A further response: of course @chaochou is right to point to HeroWars/Quest for modern Gloranthan RPGing.

I also think that a properly-curated D&D 4e could do bronze age fantasy - keep the fighter, rouge, ranger, warlord and warlock from the PHB, add in the primal classes (maybe not wardens), and perhaps the invoker but with blast-y options taken out. Ignore the good-evil aspects of alignment even more than it's already easy to do, and play up the civilisation vs chaos element. Converting across Gloranthan creatures if one wanted to would be pretty straightforward (eg broos are, in stat terms, built on a gnoll chassis). Use the "alternative rewards" framework in the DMG, plus treasure parcels more generally, to represent rune/cult magtic, gifts etc - and just ignore, as is very easy to do in 4e, all the inherited D&D tropes of dungeons with monsters that drop loot etc.

I also should reiterate that I think RQ is a beautiful system.
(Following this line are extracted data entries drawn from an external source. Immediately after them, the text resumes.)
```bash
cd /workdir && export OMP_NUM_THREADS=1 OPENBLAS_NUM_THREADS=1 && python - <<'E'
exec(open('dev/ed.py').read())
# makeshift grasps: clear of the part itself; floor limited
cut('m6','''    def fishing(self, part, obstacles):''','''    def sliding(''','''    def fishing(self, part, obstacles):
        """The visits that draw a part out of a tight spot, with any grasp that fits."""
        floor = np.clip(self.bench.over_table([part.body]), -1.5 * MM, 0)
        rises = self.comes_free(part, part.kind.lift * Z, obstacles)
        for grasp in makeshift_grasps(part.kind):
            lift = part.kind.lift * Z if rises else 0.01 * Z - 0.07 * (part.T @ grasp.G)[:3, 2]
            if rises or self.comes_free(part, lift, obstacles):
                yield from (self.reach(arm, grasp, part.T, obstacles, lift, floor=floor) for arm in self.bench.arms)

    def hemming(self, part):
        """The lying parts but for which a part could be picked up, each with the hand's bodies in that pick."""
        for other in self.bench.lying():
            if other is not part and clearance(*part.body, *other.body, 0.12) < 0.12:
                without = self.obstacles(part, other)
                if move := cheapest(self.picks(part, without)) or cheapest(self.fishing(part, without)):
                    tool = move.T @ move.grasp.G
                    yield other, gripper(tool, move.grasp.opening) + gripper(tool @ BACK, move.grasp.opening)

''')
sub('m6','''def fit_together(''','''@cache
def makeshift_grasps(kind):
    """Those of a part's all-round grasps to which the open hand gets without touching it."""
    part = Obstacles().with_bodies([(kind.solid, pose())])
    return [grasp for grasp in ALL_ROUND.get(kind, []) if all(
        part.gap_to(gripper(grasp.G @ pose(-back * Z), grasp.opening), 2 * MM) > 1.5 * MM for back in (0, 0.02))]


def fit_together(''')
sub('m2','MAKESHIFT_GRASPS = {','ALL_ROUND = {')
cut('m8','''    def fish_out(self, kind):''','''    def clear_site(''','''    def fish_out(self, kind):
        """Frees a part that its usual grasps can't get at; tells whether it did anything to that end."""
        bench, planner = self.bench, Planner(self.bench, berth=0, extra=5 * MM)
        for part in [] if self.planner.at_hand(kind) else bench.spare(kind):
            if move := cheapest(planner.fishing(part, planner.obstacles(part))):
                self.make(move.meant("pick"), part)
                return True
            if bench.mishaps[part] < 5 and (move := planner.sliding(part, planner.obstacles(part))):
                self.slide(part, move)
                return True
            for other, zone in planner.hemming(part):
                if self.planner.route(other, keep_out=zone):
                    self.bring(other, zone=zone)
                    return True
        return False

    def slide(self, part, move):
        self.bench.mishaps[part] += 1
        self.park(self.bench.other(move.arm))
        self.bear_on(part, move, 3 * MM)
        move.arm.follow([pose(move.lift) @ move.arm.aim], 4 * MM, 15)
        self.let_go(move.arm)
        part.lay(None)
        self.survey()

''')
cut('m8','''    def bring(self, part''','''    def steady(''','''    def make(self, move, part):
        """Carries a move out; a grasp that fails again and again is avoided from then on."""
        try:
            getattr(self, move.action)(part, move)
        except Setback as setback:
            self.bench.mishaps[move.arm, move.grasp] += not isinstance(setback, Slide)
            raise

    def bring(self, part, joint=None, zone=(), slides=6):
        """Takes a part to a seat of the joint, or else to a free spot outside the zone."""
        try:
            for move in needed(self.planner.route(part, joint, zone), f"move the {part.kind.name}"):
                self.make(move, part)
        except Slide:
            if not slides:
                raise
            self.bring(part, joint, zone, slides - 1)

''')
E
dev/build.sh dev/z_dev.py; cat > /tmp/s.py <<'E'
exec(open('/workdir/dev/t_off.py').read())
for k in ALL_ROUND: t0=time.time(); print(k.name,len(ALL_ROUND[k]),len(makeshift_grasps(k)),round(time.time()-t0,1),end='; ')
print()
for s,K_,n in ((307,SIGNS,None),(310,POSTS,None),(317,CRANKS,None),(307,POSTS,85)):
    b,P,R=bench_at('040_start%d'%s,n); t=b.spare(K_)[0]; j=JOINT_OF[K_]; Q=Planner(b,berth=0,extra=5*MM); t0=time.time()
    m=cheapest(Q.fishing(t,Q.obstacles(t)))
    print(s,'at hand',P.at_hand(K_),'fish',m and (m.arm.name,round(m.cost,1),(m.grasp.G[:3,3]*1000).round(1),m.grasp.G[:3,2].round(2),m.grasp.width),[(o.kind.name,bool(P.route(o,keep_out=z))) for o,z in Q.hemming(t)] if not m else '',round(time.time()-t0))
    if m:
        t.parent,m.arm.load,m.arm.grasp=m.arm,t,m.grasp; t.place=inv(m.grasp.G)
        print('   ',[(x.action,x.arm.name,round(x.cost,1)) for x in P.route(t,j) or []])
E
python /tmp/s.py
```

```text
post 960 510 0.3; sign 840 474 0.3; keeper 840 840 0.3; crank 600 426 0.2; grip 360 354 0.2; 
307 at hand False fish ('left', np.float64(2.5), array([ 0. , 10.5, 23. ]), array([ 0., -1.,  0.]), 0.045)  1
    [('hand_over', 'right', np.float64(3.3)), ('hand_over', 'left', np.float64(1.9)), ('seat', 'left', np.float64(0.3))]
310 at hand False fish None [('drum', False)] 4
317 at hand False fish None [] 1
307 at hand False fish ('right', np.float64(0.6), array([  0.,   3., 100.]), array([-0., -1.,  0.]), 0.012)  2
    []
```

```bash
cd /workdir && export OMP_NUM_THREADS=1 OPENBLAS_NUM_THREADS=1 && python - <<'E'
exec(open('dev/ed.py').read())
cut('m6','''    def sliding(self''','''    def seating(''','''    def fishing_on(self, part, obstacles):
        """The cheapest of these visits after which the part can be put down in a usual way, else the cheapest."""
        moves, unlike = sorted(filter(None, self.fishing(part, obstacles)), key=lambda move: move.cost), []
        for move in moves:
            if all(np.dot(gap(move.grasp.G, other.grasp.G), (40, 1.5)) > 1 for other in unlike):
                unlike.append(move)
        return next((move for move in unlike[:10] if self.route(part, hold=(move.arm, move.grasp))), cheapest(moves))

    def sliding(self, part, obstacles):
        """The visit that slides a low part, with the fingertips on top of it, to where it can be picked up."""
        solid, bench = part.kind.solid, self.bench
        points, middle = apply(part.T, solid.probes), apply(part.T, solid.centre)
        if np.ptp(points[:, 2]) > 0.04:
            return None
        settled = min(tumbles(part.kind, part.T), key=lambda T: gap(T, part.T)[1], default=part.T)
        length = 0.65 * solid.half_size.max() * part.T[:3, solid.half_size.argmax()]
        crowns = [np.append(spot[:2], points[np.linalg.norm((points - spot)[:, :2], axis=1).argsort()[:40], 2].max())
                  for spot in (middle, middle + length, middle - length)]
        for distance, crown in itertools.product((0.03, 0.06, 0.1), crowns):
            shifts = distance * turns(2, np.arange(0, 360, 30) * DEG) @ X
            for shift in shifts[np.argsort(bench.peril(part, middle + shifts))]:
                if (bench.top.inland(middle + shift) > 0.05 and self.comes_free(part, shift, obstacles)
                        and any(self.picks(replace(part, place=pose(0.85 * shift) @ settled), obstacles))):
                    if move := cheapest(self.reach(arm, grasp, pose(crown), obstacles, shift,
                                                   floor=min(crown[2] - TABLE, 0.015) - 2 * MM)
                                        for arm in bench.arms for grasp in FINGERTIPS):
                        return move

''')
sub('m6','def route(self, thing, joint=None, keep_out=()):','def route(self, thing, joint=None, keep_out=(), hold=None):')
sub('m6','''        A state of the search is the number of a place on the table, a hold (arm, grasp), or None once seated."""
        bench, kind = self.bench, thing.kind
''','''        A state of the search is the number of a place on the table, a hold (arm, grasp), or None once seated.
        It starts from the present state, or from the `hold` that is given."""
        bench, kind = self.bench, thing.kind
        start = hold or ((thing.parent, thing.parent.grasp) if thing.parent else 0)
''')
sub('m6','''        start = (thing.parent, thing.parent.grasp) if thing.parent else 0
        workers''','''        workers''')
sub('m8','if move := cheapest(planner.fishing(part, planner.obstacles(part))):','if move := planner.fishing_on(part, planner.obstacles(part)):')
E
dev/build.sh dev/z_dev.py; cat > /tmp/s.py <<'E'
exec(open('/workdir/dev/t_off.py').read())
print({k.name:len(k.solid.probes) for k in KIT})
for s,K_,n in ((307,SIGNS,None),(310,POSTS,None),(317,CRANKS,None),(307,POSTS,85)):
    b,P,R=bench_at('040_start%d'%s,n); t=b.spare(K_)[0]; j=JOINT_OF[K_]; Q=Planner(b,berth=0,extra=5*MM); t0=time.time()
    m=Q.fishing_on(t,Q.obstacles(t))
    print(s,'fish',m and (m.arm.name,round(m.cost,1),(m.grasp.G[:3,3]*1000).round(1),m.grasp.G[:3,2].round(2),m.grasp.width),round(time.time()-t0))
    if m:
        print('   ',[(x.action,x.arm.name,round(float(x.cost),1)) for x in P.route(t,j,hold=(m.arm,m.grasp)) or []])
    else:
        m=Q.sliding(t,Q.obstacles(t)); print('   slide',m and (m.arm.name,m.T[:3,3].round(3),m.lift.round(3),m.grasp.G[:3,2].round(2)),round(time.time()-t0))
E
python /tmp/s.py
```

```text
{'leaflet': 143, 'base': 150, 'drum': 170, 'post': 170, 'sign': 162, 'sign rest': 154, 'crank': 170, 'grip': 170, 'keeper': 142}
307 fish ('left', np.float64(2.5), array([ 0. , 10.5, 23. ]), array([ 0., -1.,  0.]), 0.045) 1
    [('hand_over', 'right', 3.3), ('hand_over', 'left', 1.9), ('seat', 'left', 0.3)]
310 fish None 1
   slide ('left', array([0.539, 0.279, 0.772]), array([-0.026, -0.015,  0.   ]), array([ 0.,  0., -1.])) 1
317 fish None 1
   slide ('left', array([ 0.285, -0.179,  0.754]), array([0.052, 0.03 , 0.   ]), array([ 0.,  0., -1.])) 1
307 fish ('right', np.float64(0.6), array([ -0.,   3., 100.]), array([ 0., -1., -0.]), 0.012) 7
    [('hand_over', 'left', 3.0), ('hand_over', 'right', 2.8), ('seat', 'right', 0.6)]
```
I just find it very punishing in actual play, moreso than Rolemaster (which is less elegant but somewhat comparable in its basic design ethos) which generates pressure towards GM steering of outcomes with a degree of disregard for the action resolution mechanics. Which is what @steenan had commented on in relation to a system that "lies" and that encourages the GM to "lie" to the players.